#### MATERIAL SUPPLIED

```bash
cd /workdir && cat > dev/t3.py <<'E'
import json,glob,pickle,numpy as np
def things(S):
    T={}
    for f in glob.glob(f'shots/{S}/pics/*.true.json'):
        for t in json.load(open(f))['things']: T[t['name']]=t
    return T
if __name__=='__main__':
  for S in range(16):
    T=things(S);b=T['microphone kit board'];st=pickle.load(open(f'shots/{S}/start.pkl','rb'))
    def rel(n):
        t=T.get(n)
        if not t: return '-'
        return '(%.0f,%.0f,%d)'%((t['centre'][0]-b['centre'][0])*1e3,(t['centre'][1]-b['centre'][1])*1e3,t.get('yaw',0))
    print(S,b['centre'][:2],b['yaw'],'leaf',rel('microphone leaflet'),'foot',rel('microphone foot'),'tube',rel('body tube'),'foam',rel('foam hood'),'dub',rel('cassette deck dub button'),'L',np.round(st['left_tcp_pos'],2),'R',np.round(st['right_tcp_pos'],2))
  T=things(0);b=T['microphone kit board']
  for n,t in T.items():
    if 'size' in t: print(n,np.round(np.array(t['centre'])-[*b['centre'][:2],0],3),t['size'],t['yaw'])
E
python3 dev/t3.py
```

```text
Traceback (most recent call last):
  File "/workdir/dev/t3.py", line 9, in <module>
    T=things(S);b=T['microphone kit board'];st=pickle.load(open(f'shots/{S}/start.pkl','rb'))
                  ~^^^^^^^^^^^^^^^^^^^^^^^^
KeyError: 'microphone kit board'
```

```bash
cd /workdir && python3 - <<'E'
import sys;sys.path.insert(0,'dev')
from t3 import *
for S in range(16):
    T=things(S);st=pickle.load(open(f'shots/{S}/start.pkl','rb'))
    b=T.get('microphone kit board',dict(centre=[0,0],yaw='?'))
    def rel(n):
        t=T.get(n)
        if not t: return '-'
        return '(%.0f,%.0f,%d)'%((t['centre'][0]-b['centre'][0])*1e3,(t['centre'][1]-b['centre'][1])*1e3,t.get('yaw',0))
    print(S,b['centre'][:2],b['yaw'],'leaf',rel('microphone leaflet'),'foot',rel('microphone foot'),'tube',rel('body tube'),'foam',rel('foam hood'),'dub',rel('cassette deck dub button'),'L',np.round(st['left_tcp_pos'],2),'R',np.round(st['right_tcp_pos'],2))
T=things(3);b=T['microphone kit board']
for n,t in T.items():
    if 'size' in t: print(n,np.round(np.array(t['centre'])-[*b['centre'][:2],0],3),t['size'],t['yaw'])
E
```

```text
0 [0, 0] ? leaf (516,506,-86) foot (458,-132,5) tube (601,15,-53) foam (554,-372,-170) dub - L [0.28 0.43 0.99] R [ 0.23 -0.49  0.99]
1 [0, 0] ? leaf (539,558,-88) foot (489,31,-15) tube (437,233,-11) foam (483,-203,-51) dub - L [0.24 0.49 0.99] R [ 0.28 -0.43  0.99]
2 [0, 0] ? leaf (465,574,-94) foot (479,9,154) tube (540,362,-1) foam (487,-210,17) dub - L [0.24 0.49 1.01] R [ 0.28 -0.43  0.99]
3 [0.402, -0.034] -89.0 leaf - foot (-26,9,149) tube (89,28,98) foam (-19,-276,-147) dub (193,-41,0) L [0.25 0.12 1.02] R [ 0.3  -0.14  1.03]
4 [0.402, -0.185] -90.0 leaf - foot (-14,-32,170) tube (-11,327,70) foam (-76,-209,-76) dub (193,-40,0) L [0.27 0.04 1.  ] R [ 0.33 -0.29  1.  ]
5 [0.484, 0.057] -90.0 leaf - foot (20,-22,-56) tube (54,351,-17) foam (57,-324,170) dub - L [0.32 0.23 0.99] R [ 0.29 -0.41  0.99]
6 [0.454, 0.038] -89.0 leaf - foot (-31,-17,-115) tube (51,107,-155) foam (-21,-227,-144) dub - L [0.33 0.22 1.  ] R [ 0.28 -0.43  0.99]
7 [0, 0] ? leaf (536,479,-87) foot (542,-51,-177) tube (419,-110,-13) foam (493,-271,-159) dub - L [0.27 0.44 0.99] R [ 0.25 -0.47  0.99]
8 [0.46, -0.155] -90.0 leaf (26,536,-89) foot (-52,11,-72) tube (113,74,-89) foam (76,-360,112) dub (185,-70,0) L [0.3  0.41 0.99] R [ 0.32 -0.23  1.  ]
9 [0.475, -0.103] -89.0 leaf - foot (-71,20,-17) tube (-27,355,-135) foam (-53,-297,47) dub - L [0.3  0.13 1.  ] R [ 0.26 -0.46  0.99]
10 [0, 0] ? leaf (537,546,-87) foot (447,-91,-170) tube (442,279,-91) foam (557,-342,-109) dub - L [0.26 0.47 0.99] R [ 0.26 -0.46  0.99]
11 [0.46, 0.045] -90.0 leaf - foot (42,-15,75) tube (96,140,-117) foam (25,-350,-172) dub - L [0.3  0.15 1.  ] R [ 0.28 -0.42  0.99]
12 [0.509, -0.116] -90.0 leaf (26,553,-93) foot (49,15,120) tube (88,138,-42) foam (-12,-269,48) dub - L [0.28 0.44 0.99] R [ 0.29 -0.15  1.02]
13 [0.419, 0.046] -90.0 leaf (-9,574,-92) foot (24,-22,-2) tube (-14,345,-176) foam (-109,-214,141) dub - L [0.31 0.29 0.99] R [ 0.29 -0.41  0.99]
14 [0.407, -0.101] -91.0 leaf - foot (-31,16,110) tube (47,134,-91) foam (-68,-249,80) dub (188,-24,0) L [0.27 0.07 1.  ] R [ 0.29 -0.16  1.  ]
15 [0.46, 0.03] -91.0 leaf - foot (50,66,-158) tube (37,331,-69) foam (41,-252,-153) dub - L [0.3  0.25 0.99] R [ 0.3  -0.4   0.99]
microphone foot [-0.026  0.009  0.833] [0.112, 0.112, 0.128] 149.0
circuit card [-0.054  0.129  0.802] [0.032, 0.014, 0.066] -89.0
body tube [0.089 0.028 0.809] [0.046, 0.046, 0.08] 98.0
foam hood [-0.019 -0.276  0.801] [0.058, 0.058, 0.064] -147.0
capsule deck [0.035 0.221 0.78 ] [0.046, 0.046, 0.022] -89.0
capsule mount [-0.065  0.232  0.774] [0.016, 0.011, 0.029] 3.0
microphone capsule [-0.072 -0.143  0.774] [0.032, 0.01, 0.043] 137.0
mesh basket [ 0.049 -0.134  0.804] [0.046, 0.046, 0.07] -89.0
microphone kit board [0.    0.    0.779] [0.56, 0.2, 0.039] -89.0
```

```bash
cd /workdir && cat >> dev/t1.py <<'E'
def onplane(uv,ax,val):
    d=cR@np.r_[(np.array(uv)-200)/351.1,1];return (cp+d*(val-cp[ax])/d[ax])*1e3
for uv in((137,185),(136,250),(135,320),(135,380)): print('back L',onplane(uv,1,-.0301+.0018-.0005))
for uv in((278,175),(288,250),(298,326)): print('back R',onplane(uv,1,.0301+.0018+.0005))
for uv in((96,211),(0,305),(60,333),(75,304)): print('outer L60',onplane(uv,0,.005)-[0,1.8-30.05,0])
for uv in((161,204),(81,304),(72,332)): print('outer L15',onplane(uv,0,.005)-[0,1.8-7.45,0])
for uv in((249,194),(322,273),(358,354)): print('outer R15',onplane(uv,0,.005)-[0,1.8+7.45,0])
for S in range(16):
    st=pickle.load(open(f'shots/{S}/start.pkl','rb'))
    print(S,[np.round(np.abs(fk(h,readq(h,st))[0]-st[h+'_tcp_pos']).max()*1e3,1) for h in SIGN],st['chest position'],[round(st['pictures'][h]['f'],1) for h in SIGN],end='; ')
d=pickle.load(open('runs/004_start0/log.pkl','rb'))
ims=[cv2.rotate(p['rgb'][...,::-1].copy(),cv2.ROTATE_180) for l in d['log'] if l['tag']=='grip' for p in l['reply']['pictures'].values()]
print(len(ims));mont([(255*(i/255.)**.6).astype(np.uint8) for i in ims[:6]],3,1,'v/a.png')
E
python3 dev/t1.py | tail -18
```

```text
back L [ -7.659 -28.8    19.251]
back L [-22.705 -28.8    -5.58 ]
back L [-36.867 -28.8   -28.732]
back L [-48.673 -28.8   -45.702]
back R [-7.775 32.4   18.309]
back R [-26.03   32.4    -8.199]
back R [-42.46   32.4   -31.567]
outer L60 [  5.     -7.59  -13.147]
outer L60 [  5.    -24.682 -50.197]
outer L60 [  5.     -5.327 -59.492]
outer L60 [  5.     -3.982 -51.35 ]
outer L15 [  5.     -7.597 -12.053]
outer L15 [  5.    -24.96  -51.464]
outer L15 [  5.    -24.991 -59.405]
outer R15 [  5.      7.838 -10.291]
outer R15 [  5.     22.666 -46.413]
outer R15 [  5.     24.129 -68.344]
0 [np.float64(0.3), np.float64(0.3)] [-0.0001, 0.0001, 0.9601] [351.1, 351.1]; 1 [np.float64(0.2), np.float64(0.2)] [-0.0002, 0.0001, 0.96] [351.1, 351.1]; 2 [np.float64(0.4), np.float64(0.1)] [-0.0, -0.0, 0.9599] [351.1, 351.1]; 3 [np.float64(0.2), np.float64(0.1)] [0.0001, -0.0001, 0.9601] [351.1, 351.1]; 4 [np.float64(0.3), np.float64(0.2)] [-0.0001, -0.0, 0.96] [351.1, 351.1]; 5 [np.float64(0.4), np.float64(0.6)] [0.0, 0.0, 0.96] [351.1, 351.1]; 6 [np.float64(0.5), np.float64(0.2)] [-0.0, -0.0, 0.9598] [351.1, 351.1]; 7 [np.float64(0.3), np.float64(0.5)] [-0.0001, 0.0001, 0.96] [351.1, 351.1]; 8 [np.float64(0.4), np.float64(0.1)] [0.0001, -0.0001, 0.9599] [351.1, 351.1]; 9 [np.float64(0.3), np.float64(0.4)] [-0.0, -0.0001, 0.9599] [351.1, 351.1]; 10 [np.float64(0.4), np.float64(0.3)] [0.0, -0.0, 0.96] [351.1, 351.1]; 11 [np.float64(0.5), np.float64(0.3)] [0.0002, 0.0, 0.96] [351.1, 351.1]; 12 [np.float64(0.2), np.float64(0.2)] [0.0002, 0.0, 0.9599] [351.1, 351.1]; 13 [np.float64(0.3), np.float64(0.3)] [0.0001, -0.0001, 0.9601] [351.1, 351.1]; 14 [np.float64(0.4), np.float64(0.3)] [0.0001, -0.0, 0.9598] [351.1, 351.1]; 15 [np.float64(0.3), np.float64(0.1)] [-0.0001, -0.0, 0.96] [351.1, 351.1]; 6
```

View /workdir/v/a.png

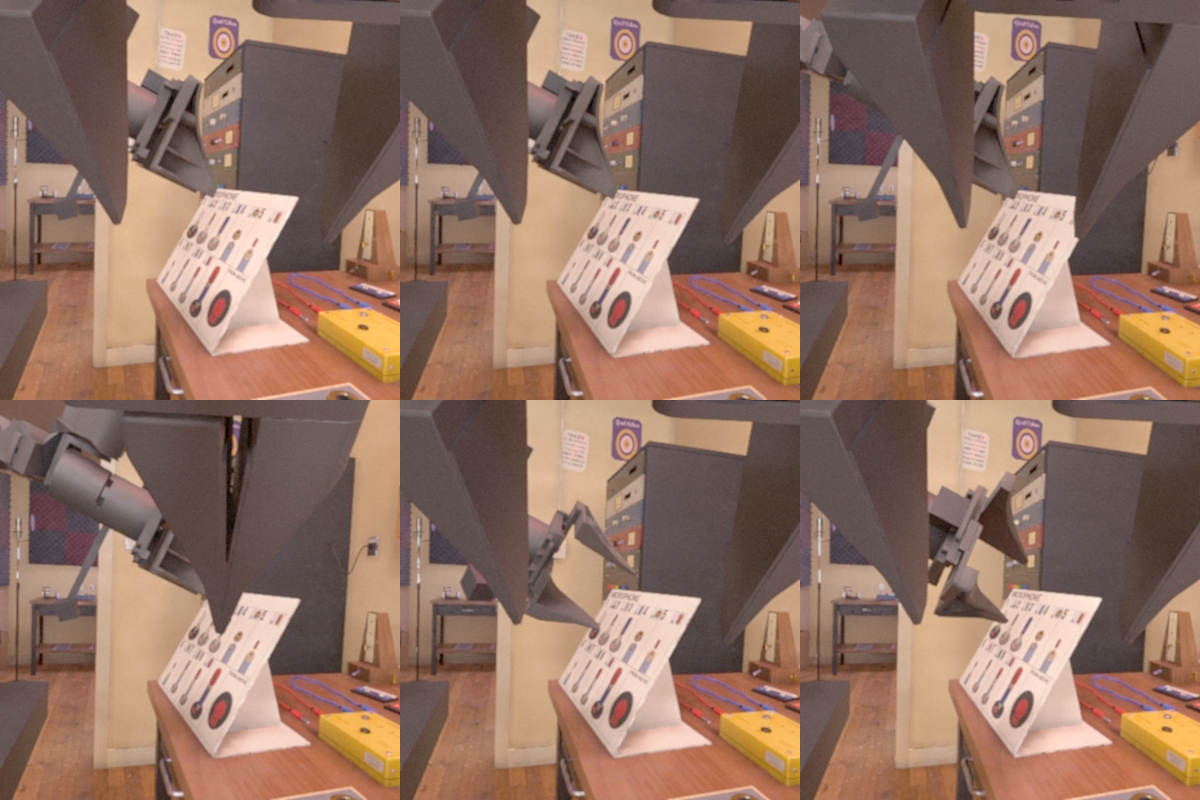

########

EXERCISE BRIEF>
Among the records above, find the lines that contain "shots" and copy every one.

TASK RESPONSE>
    for f in glob.glob(f'shots/{S}/pics/*.true.json'):
    T=things(S);b=T['microphone kit board'];st=pickle.load(open(f'shots/{S}/start.pkl','rb'))
    T=things(S);b=T['microphone kit board'];st=pickle.load(open(f'shots/{S}/start.pkl','rb'))
    T=things(S);st=pickle.load(open(f'shots/{S}/start.pkl','rb'))
    st=pickle.load(open(f'shots/{S}/start.pkl','rb'))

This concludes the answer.